Chinua Achebe addresses the Steve Biko memorial ceremony in Cape Town on the 25th anniversary of the activist's death in police custody, September 12, 2002.
Chinua Achebe addresses the Steve Biko memorial ceremony in Cape Town on the 25th anniversary of the activist’s death in police custody, Sept. 12, 2002

Photo by Mike Hutchings/Reuters

If things had worked out a little differently, Albert Chinualumogu Achebe’s first book could have been lost to history. A London typing service “dismissed the handwritten manuscript—sent from Africa—as a joke,” notes the Wall Street Journal. Little did they know Things Fall Apart would eventually be seen as the foundation stone for African literature. When it was finally published in 1958, the book became a huge hit, propelling the Nigerian author to an unlikely fame and going on to selling 10 million copies in 50 languages.

“It literally invented African literature,” says Simon Gikandi, Kenyan author of Reading Chinua Achebe. The 82-year-old Nigerian, who had been living in the United States since a 1990 car accident left him paralyzed from the waist down, died Friday morning following a brief illness, his agent told the Associated Press.
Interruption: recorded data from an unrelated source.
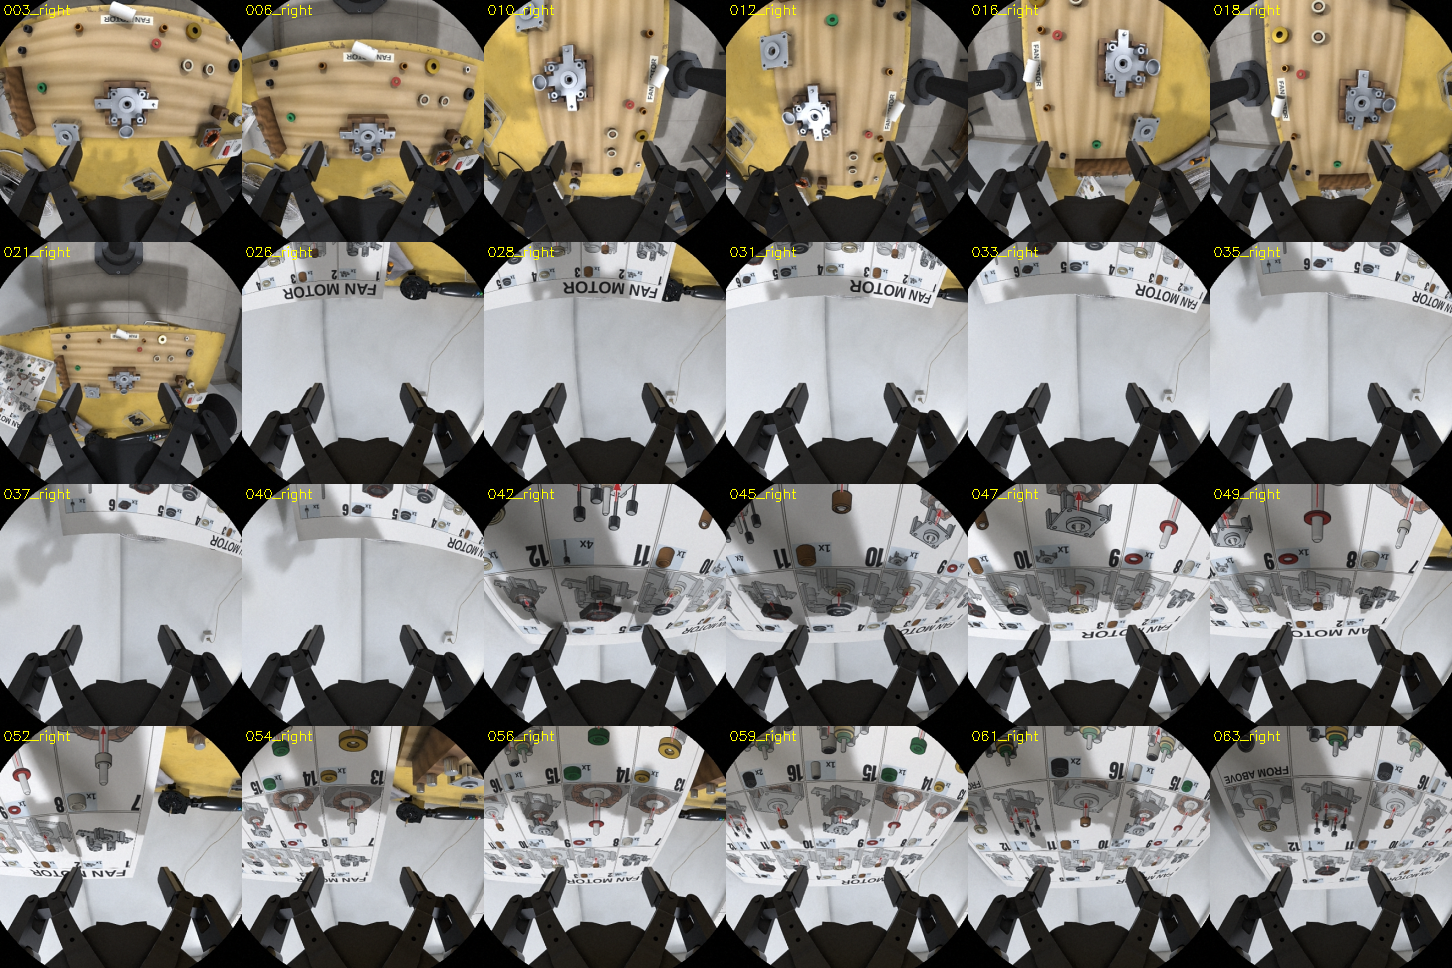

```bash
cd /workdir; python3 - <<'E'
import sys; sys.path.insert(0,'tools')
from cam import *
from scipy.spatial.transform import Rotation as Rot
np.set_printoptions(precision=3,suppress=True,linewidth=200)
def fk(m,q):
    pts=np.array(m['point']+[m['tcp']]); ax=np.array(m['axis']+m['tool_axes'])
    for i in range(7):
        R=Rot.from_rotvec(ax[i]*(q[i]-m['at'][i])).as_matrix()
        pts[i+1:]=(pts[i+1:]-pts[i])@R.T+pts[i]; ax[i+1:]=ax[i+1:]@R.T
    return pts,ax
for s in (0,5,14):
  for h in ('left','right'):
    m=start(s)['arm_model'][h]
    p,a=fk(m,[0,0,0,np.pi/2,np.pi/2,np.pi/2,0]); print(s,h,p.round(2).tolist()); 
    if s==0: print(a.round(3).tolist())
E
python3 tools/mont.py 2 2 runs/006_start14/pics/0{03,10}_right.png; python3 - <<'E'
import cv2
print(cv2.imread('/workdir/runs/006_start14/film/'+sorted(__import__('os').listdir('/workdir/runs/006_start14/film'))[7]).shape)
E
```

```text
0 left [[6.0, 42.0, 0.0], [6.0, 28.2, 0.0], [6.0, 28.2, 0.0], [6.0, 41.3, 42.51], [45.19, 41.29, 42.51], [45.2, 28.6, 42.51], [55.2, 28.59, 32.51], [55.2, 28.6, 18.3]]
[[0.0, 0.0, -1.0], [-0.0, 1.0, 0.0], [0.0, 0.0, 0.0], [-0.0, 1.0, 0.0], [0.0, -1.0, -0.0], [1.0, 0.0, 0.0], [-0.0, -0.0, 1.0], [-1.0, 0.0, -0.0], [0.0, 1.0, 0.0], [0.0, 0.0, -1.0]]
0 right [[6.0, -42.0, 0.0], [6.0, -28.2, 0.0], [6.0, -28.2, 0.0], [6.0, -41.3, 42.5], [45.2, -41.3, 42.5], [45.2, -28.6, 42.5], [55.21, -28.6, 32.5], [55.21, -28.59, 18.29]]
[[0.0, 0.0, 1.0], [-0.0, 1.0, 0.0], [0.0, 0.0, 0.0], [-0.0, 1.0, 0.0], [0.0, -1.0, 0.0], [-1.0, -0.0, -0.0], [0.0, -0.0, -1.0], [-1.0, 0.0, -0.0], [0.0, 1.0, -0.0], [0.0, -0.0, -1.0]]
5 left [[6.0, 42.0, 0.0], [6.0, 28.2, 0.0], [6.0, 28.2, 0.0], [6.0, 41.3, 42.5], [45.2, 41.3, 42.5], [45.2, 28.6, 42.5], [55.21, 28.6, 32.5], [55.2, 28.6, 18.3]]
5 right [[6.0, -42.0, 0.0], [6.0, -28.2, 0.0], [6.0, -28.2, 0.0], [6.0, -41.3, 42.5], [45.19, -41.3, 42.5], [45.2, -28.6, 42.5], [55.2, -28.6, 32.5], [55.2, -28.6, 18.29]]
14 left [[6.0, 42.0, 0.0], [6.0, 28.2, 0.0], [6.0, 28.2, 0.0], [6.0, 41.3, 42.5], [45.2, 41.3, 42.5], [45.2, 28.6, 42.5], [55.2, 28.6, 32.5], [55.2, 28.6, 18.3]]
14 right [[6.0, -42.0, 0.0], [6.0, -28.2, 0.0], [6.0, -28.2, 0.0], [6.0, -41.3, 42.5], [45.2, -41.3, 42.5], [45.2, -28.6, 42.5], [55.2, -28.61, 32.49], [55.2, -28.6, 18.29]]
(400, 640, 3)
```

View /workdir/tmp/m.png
Achebe first focused on the effects of colonialism in Africa, and then went on to harshly criticize the way the continent was being devastated by its own corrupt leaders with constant military coups and entrenched dictatorships, points out Reuters. Achebe won’t just be remembered for his own work, but also for being an early champion of several notable African writers, including Kenya’s Ngugi wa Thiong’o.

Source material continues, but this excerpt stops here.